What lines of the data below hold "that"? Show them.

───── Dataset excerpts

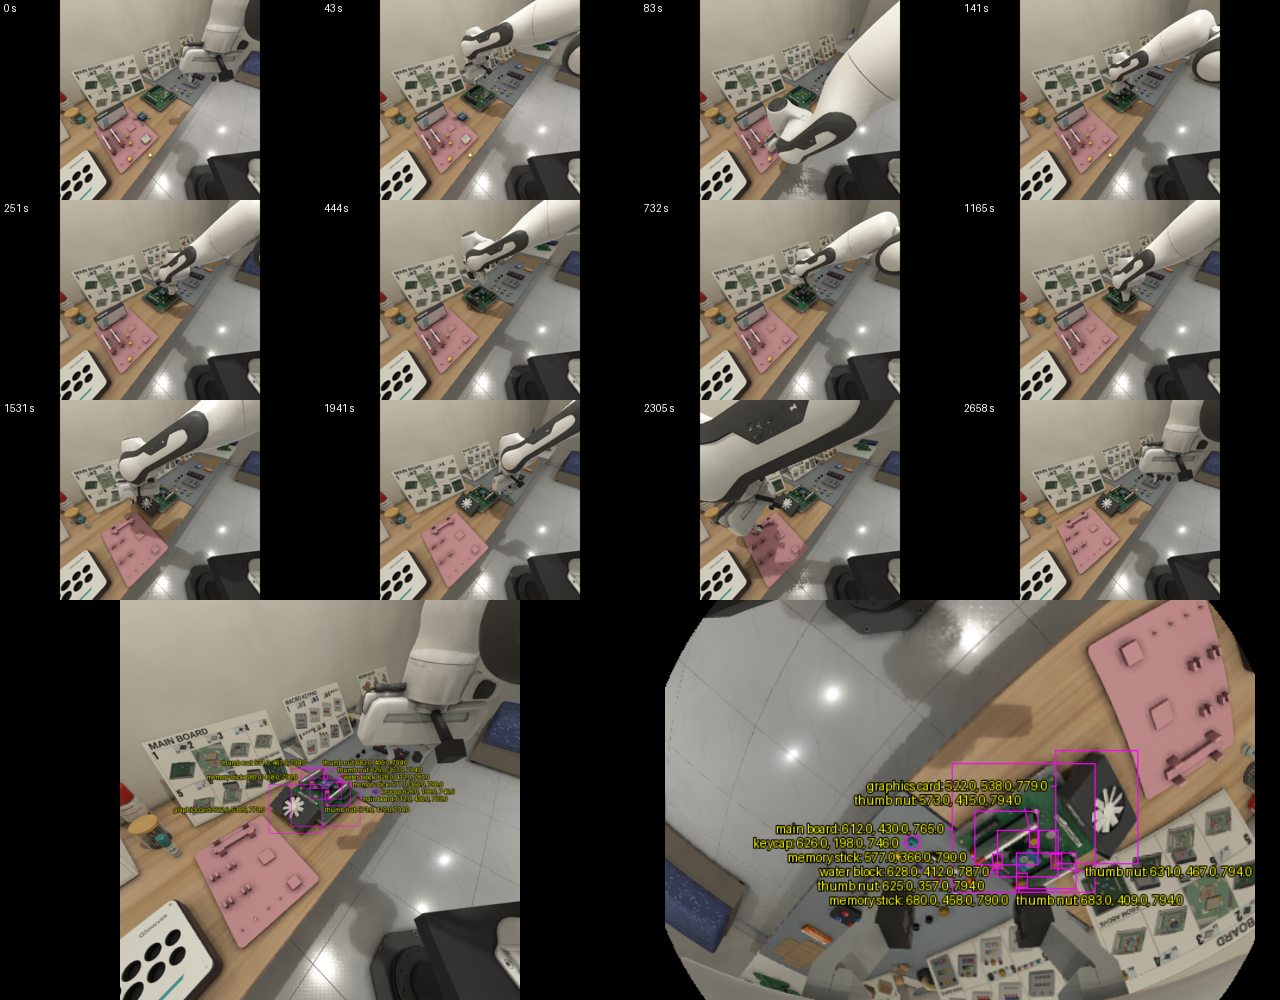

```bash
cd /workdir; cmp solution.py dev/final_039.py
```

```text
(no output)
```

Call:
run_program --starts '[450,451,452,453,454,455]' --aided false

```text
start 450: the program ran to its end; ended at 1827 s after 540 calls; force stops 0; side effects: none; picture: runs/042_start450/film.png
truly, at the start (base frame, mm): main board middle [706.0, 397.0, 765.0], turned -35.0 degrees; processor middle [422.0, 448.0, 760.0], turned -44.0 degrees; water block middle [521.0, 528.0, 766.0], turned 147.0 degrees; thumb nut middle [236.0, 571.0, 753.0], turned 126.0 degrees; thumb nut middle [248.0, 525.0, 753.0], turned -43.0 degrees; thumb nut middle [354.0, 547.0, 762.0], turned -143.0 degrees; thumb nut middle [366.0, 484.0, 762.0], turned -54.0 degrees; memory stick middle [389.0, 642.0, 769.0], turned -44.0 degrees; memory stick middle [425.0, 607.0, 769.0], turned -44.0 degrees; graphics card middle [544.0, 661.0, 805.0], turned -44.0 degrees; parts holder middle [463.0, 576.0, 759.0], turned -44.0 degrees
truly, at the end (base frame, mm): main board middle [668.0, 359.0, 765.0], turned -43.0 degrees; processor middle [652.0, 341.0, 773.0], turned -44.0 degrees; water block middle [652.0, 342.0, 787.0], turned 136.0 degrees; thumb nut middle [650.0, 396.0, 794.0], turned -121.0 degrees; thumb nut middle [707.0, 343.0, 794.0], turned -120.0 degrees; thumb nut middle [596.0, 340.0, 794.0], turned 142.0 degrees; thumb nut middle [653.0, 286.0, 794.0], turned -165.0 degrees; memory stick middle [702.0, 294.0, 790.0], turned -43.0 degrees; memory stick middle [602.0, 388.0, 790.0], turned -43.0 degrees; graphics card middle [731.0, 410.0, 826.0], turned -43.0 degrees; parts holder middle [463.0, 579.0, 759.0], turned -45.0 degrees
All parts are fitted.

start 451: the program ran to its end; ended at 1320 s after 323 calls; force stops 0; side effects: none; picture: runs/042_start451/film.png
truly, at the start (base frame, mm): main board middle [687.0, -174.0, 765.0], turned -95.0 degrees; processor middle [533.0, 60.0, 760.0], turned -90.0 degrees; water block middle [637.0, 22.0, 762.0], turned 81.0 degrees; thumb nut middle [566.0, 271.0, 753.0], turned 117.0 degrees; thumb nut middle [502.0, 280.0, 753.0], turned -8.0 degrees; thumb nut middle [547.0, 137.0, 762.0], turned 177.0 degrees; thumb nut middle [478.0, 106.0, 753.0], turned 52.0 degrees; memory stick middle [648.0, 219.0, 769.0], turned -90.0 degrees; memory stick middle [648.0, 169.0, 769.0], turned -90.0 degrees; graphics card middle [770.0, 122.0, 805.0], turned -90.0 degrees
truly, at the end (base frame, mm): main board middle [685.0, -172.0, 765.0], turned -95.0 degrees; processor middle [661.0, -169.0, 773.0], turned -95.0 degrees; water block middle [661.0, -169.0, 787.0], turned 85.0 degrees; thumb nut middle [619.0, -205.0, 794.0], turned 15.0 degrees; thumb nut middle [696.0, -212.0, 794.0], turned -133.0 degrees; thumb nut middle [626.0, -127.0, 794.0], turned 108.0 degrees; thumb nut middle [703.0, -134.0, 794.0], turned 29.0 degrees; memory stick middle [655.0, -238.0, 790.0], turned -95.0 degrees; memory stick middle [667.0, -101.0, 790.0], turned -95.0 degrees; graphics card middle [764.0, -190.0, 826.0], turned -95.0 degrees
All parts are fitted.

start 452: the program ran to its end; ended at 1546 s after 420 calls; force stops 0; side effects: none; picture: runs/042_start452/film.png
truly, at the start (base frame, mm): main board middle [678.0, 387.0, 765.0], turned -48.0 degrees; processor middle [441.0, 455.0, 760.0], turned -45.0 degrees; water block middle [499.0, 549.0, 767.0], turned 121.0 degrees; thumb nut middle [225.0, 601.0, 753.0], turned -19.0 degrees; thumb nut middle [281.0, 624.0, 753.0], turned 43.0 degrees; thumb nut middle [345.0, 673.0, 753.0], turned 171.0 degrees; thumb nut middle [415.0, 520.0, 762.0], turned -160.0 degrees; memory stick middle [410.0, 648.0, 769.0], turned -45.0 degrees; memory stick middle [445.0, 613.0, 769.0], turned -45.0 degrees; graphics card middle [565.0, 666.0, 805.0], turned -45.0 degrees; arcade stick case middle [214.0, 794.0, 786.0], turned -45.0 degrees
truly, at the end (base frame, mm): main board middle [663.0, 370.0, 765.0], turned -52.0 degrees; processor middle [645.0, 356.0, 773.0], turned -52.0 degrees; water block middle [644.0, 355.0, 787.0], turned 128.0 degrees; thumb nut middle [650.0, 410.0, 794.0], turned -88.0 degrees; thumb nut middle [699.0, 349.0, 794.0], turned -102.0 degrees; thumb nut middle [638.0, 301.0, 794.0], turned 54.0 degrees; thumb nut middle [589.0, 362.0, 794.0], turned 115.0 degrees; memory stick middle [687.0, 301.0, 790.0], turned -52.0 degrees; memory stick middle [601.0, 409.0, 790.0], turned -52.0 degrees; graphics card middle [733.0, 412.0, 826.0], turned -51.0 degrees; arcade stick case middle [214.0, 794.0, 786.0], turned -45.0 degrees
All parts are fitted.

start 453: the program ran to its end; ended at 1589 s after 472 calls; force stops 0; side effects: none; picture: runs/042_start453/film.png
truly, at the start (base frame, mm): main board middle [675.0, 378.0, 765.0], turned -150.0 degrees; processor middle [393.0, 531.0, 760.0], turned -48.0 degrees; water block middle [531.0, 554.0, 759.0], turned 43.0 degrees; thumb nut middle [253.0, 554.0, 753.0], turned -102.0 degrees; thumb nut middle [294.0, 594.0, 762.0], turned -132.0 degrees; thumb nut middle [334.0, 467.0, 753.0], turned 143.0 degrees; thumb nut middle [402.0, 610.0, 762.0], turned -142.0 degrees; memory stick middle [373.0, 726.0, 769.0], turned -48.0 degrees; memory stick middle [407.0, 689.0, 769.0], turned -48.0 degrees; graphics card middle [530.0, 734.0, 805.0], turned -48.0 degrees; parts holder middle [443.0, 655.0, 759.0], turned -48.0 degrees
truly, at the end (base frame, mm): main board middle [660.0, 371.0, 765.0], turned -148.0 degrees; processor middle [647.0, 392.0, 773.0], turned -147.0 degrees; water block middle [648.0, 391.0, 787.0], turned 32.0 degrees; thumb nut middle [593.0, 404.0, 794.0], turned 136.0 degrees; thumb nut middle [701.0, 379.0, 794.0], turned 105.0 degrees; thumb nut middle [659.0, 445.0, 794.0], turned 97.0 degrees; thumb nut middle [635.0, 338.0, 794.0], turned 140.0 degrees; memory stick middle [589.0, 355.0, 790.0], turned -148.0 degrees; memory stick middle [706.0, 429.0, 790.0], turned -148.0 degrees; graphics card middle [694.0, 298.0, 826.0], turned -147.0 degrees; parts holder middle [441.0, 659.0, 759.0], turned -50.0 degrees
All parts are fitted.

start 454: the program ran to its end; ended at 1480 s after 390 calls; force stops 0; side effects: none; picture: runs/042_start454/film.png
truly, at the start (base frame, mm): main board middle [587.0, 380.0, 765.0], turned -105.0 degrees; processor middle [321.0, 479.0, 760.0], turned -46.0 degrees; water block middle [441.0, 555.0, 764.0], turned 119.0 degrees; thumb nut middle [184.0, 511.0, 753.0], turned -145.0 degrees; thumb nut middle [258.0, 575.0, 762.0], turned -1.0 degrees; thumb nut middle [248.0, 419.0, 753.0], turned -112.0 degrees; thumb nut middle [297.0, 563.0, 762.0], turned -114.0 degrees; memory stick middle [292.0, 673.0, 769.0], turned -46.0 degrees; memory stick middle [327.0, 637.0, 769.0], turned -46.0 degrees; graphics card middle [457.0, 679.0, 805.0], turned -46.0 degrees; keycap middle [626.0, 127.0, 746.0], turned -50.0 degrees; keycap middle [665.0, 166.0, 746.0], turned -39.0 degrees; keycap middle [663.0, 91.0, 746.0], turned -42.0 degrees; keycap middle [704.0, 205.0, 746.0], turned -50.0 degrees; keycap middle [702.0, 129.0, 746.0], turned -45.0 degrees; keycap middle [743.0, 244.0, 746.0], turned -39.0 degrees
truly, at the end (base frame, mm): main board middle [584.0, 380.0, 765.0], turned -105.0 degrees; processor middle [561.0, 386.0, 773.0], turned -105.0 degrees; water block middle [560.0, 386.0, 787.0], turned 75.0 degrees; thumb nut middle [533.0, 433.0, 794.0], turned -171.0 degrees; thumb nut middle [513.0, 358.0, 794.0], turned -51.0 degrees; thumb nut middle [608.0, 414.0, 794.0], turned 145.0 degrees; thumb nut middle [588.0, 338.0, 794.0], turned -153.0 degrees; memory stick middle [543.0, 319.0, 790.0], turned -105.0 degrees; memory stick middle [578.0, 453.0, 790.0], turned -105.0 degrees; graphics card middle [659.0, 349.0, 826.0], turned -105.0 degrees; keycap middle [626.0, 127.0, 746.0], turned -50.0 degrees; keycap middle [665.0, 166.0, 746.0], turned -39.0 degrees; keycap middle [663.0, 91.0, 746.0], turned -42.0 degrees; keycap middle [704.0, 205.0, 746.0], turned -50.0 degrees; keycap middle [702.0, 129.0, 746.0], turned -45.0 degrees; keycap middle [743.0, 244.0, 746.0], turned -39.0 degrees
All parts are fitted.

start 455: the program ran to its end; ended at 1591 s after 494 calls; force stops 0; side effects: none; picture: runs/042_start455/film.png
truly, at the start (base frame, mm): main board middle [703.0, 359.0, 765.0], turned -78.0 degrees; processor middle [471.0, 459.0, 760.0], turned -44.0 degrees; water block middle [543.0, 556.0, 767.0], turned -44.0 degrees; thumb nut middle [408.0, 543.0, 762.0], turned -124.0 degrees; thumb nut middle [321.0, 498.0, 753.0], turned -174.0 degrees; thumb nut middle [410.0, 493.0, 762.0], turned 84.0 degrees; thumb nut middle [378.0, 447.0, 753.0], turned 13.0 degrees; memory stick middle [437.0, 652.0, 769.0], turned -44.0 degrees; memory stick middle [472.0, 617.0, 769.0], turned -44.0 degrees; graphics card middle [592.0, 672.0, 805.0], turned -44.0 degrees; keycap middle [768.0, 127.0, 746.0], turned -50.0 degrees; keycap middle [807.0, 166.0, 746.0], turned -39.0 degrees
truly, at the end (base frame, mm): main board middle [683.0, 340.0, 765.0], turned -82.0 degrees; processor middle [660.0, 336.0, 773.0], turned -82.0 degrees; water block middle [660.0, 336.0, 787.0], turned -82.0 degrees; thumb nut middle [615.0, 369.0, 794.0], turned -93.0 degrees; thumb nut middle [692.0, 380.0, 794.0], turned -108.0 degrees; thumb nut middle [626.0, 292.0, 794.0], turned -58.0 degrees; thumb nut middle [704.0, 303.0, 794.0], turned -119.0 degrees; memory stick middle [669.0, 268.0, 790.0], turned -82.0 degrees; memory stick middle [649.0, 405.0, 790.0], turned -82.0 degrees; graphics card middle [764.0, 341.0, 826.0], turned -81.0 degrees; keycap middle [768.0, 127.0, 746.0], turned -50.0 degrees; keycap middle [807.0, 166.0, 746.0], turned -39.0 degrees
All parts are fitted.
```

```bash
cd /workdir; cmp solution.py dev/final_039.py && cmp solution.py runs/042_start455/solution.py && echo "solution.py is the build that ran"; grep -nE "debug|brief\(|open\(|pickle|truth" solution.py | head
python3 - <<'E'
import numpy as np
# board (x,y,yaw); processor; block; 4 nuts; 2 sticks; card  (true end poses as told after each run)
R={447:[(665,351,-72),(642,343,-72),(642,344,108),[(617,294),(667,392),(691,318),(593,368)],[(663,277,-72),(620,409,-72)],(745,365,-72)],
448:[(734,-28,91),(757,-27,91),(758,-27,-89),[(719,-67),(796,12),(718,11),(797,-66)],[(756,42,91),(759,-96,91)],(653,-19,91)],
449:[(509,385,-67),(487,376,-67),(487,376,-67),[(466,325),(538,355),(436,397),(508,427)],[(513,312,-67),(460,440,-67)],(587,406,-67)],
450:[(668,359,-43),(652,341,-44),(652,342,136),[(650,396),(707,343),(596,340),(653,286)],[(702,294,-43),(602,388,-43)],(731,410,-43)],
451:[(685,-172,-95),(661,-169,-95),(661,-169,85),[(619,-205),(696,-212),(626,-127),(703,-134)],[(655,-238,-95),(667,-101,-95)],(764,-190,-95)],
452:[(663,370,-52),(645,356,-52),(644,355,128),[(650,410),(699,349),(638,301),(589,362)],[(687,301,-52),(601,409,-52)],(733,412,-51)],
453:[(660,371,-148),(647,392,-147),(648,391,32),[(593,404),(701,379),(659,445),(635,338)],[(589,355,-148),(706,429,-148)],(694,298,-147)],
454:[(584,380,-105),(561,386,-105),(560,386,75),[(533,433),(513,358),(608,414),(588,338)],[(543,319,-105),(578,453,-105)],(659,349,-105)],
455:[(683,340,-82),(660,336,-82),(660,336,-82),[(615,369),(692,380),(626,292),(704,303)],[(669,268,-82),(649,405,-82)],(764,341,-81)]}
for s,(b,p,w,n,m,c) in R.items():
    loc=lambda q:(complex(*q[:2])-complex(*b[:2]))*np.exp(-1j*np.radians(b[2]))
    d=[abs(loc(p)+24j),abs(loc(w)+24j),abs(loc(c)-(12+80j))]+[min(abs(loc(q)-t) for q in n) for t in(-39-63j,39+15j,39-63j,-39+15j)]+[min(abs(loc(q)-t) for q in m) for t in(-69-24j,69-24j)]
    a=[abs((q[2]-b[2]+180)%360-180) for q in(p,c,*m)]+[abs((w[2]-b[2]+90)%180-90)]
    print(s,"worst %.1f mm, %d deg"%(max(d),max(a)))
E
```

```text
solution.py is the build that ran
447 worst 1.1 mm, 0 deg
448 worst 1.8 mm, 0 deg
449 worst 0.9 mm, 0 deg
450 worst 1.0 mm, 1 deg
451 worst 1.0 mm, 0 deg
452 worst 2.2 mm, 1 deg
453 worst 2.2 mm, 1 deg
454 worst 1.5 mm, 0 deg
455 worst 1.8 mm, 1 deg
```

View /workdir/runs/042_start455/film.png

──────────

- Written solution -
cd /workdir; cmp solution.py dev/final_039.py && cmp solution.py runs/042_start455/solution.py && echo "solution.py is the build that ran"; grep -nE "debug|brief\(|open\(|pickle|truth" solution.py | head
solution.py is the build that ran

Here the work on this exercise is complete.